Türkiye Satranç Federasyonu Lideri Gülkız Tulay, ilkokulun birinci 3 yılında satrancın zarurî ders olarak müfredata eklenmesi amacıyla çalışmaları sürdürdüklerini bildirdi.
Türkiye genelinde, 81 vilayette ve 500’ü aşkın ilçede yapılanan Federasyon, bilhassa çocuklara yönelik satranç faaliyetlerini resmi ve özel turnuvalarla 12 ay aralıksız olarak sürdürüyor.
Tulay, AA muhabirine, çocuklara ve gençlere daha fazla vakit ayırıp daha çok faaliyet yapma uğraşında olduklarını söyledi.
Son periyotlarda yürütülen projeler sayesinde altyapıda çok daha başarılı olduklarını belirten Tulay, bunun bir göstergesi olarak nisanda Rodos’ta düzenlenen Avrupa Okullar Satranç Şampiyonası’ndan 16 madalya ve ülke şampiyonluğuyla döndüklerini lisana getirdi.
– “İlkokulun birinci üç yılında mecburî ders yapılmasını istiyoruz”
Satrançta memleketler arası seviyede üste gerçek çok olumlu bir ivme kazandıklarını vurgulayan Tulay, “Türk satrancı, bilhassa son yıllarda dünya satranç kamuoyunda, gerek okullardan başlayarak tüm ülkeye yaygınlaşması, gerek tertip yeteneği, gerekse bilhassa alt yapılarda aldığı muvaffakiyetler ve madalyalarla isminden kelam ettirir hale geldi. Dezavantajlı kümeler başta olmak üzere her kısma projeler yapıyoruz. Satranç herkes tarafından tanınsın, bilinsin ve oynansın istiyoruz. Projelerimizin karşılığını da çok hoş alıyoruz.” diye konuştu.
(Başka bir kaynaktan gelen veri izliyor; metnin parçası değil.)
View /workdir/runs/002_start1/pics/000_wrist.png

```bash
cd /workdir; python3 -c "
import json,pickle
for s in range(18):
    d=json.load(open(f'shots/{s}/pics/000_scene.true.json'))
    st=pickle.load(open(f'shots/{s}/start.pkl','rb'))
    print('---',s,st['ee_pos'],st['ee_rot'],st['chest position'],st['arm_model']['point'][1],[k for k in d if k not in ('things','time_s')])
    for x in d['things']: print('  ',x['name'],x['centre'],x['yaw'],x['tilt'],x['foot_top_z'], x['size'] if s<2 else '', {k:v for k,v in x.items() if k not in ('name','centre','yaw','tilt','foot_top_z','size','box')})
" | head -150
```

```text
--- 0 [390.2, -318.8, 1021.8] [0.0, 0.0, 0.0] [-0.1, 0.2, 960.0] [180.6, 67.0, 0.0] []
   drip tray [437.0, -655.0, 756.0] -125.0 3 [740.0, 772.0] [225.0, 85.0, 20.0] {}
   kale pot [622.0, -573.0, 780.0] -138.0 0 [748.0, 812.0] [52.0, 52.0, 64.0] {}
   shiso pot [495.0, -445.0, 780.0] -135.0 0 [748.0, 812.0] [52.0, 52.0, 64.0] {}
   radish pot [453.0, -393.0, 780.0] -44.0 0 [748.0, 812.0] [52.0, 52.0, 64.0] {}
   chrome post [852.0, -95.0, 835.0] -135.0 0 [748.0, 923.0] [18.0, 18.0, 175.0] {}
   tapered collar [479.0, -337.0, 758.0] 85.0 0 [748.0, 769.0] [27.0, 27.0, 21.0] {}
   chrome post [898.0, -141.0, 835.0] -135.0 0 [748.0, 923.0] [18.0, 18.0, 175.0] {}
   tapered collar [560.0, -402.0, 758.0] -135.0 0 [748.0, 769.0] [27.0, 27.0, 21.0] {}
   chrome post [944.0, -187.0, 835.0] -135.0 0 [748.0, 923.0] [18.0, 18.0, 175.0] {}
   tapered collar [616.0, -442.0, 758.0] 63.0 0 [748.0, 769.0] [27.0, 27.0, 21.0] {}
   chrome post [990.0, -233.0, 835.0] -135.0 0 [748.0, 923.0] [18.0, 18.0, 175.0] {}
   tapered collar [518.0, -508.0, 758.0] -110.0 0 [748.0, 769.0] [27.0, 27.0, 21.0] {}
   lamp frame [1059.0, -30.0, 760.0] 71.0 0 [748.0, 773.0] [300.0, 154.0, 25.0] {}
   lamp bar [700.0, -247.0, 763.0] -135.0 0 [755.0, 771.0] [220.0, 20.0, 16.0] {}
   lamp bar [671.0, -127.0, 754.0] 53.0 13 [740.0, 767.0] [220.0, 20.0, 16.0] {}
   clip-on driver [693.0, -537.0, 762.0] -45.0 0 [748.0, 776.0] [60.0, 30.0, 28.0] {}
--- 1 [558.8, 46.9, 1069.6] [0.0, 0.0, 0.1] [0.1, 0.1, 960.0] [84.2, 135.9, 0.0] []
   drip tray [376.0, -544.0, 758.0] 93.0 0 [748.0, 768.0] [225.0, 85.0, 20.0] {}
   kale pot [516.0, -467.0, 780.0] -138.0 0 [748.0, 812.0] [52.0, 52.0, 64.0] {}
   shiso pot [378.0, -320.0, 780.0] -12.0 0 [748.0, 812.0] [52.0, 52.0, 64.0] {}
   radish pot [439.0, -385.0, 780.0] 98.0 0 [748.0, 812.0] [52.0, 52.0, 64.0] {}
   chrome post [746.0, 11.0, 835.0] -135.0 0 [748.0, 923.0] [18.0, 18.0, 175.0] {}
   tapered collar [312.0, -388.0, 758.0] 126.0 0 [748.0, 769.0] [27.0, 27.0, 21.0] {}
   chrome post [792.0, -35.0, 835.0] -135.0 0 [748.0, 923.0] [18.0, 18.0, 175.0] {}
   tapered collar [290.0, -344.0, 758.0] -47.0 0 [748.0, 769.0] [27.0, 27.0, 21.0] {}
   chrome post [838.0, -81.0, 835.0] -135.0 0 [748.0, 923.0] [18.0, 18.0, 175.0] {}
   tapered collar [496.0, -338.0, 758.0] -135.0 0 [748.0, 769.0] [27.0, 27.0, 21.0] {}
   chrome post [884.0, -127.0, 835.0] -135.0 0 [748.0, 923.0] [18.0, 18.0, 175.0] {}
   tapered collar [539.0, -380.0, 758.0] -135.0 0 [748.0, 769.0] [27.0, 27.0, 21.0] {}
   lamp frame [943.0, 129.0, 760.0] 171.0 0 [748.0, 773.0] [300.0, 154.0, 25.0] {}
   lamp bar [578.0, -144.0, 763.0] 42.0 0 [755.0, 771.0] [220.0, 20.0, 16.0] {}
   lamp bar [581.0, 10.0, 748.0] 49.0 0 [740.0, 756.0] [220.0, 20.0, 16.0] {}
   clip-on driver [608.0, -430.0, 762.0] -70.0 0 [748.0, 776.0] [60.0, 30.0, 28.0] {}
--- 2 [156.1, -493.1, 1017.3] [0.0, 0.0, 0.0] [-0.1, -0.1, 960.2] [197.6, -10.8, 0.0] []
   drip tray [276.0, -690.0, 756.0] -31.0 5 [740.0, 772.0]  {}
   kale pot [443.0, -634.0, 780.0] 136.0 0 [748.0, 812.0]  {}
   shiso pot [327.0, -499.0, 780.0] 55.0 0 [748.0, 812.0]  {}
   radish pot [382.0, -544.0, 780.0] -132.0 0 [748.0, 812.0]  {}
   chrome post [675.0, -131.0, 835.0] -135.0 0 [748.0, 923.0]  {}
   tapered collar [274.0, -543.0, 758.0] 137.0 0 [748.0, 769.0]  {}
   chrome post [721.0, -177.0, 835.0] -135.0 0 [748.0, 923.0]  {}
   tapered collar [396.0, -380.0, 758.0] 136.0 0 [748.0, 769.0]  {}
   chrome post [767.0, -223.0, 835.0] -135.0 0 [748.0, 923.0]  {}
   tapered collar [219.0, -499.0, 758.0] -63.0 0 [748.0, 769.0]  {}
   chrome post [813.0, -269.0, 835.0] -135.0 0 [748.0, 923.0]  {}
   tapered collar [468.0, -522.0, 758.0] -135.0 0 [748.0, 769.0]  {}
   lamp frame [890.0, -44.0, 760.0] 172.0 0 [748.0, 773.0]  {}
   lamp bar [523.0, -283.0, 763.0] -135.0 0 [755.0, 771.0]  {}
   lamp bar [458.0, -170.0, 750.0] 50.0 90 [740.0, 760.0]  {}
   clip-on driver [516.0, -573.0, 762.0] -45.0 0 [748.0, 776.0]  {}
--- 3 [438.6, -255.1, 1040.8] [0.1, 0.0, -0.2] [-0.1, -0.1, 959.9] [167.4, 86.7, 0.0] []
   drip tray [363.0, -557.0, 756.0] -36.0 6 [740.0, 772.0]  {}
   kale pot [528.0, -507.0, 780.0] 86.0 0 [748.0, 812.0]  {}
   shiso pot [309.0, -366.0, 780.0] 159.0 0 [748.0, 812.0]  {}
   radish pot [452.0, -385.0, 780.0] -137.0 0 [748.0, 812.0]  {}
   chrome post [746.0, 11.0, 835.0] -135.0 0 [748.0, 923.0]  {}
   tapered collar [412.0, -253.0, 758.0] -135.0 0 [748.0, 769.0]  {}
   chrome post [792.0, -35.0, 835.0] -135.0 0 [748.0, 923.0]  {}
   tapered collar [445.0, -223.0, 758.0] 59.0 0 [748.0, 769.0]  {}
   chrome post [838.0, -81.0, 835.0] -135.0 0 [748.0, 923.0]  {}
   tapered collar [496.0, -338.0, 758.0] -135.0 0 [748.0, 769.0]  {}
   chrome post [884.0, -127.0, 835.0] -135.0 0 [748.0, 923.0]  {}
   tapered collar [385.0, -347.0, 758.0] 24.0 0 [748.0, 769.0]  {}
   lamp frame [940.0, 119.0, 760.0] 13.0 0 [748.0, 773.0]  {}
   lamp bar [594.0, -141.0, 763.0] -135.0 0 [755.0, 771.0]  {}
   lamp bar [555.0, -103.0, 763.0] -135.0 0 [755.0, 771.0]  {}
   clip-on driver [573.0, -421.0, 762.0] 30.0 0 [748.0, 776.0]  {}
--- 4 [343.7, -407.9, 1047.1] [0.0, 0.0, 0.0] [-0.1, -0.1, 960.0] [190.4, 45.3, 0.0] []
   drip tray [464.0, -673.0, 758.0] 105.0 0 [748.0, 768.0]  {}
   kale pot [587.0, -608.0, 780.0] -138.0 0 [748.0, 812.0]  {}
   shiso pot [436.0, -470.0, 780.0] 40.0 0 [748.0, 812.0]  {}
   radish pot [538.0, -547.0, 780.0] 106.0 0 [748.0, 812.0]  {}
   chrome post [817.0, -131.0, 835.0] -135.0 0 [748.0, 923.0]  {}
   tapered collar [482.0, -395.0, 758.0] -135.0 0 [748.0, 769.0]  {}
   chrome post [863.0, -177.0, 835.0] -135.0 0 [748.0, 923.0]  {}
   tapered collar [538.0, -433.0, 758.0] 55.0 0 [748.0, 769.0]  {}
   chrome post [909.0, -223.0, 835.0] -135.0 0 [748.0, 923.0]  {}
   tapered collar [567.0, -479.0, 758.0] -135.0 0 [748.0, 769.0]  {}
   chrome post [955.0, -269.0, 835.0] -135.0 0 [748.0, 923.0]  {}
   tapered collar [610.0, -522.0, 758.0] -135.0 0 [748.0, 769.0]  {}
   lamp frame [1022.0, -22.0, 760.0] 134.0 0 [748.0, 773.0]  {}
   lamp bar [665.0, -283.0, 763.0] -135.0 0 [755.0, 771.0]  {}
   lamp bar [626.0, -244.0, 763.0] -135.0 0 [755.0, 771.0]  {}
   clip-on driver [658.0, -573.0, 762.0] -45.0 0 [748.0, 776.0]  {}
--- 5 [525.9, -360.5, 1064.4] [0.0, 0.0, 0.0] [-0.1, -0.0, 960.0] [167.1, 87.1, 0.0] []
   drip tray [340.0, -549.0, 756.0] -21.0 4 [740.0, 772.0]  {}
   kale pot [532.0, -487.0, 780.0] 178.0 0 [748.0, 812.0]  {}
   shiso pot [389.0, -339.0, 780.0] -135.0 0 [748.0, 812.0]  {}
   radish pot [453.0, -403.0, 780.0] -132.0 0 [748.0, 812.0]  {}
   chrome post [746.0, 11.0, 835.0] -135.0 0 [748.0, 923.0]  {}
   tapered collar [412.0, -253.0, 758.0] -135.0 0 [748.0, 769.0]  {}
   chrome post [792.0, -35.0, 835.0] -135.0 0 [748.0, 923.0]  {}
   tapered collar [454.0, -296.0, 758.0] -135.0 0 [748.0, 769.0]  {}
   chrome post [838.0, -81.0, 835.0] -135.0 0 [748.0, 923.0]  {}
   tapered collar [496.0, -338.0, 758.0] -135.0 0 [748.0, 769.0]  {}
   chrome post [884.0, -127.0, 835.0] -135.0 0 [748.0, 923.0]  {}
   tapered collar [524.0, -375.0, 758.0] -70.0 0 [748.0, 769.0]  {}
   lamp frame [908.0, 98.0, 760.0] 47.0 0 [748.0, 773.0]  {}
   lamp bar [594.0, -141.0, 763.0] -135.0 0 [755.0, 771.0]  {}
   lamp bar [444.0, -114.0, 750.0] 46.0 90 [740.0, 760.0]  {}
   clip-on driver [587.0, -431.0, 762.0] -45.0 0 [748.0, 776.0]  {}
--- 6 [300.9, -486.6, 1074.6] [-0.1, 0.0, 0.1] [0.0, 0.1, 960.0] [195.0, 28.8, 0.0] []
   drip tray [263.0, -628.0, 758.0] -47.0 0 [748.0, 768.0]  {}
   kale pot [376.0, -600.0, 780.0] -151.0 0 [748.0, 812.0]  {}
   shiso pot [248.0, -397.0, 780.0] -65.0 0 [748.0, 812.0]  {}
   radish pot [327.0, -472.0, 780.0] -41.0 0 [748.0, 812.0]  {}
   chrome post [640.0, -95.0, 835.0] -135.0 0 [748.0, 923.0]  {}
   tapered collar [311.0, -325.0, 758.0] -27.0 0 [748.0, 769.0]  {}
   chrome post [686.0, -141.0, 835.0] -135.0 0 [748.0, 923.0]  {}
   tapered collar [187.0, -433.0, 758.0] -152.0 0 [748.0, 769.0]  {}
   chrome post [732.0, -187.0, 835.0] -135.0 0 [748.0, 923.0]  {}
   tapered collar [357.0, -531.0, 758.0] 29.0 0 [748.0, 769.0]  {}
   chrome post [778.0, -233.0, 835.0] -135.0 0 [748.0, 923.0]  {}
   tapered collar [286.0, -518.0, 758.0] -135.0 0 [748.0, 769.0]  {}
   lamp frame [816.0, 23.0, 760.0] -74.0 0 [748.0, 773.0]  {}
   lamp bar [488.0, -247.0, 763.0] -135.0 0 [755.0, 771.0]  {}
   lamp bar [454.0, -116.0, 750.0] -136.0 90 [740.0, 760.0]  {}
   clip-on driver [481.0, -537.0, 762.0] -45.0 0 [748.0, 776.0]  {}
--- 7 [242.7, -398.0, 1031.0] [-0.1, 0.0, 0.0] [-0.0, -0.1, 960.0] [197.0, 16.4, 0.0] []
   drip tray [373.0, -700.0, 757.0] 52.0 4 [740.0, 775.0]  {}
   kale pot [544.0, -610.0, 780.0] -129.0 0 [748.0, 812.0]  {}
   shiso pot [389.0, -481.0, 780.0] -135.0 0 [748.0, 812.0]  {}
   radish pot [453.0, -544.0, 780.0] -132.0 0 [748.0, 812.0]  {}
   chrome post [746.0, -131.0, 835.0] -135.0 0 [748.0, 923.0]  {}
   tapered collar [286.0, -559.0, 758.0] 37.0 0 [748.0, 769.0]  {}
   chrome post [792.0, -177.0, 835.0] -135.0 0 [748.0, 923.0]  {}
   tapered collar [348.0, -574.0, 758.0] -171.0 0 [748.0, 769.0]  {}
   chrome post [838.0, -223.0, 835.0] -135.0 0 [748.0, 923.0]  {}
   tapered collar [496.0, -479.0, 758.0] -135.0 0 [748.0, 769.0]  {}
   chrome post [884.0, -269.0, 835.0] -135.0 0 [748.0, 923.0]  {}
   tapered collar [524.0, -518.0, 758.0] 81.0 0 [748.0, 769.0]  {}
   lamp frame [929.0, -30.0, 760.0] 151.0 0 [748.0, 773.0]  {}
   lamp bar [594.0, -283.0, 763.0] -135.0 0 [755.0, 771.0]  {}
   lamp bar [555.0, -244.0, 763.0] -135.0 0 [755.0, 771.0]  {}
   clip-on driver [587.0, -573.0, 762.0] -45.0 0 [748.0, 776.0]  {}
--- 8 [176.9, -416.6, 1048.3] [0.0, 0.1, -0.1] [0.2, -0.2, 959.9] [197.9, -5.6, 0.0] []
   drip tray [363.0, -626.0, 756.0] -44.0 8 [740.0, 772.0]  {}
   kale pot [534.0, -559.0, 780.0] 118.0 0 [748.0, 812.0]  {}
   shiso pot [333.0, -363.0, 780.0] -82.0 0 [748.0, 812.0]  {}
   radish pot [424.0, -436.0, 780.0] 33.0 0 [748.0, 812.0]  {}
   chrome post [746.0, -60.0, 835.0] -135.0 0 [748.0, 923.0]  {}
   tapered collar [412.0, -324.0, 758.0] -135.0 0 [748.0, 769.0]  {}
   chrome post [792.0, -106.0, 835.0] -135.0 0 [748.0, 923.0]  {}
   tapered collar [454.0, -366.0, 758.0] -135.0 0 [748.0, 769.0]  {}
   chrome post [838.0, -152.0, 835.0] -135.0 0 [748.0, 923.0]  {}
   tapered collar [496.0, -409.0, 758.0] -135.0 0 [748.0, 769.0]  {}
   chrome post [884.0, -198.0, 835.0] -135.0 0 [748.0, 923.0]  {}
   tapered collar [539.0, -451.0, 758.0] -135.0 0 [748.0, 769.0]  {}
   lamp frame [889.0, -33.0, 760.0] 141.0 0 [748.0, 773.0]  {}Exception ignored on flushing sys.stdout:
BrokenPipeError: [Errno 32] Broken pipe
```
Tulay, satrancın bir spor branşından çok daha fazlası olduğuna dikkati çekerek şöyle konuştu:
“Konsantrasyon, vakit idaresi, centilmenlik, plan, program üzere özelliklerinden ötürü aslında satrançla herkesin ilgilenmesi gerekiyor. Hatta okul öncesinden başlamak üzere en çok çocukların ilgilenmesi gerekiyor. Ulusal Eğitim Bakanlığımızın satrancı ilkokulun birinci üç yılında zarurî ders yapılmasını istiyoruz. En büyük gayemiz bu. Satranç okullarda yaygın ancak devlet müfredatında zarurî ders olması bizim için çok kıymetli olmakla birlikte ülke geleceği açısından da çok kıymetli. ‘Satranca yatırım yapmak aslında geleceğe yapmaktır.’ diyoruz ve okullarda satrancın mecburî ders haline gelmesi için çalışmalarımız devam ediyor.”
– “Biz oyunu anlatırken ‘Satranç mahzur tanımaz’ diyoruz”
Dezavantajlı kümelere yönelik projelerinden de önemli geri dönüşler ve uygun sonuçlar elde ettiklerini vurgulayan Tulay şunları kaydetti:
“Sevgi ve çocuk konutlarına açtığımız satranç sınıflarıyla oralardan Türkiye şampiyonu olabilecek çocuklar yetiştirdik. Ülkemizdeki tüm görme engelliler okullarına satranç sınıfları açtık. Aslında satranç görme engelliler ve öbür tüm engelliler için en rahat oynanabilen branş. Biz oyunu anlatırken ‘Satranç pürüz tanımaz.’ diyoruz. Çocuk cezaevlerinde satranç sınıfları açtık. Yeni bir proje olarak kontrollü hürlük kapsamındaki çocuklara ve bayanlara satranç sınıfları açıyoruz ve oralarda antrenörlük hizmeti veriyoruz. O kadar çok proje ve faaliyet programı var ki satrancın bugün geldiği noktayı kısaca özetleyecek olursak bugün 1 milyon 90 bin lisanslı atleti var.”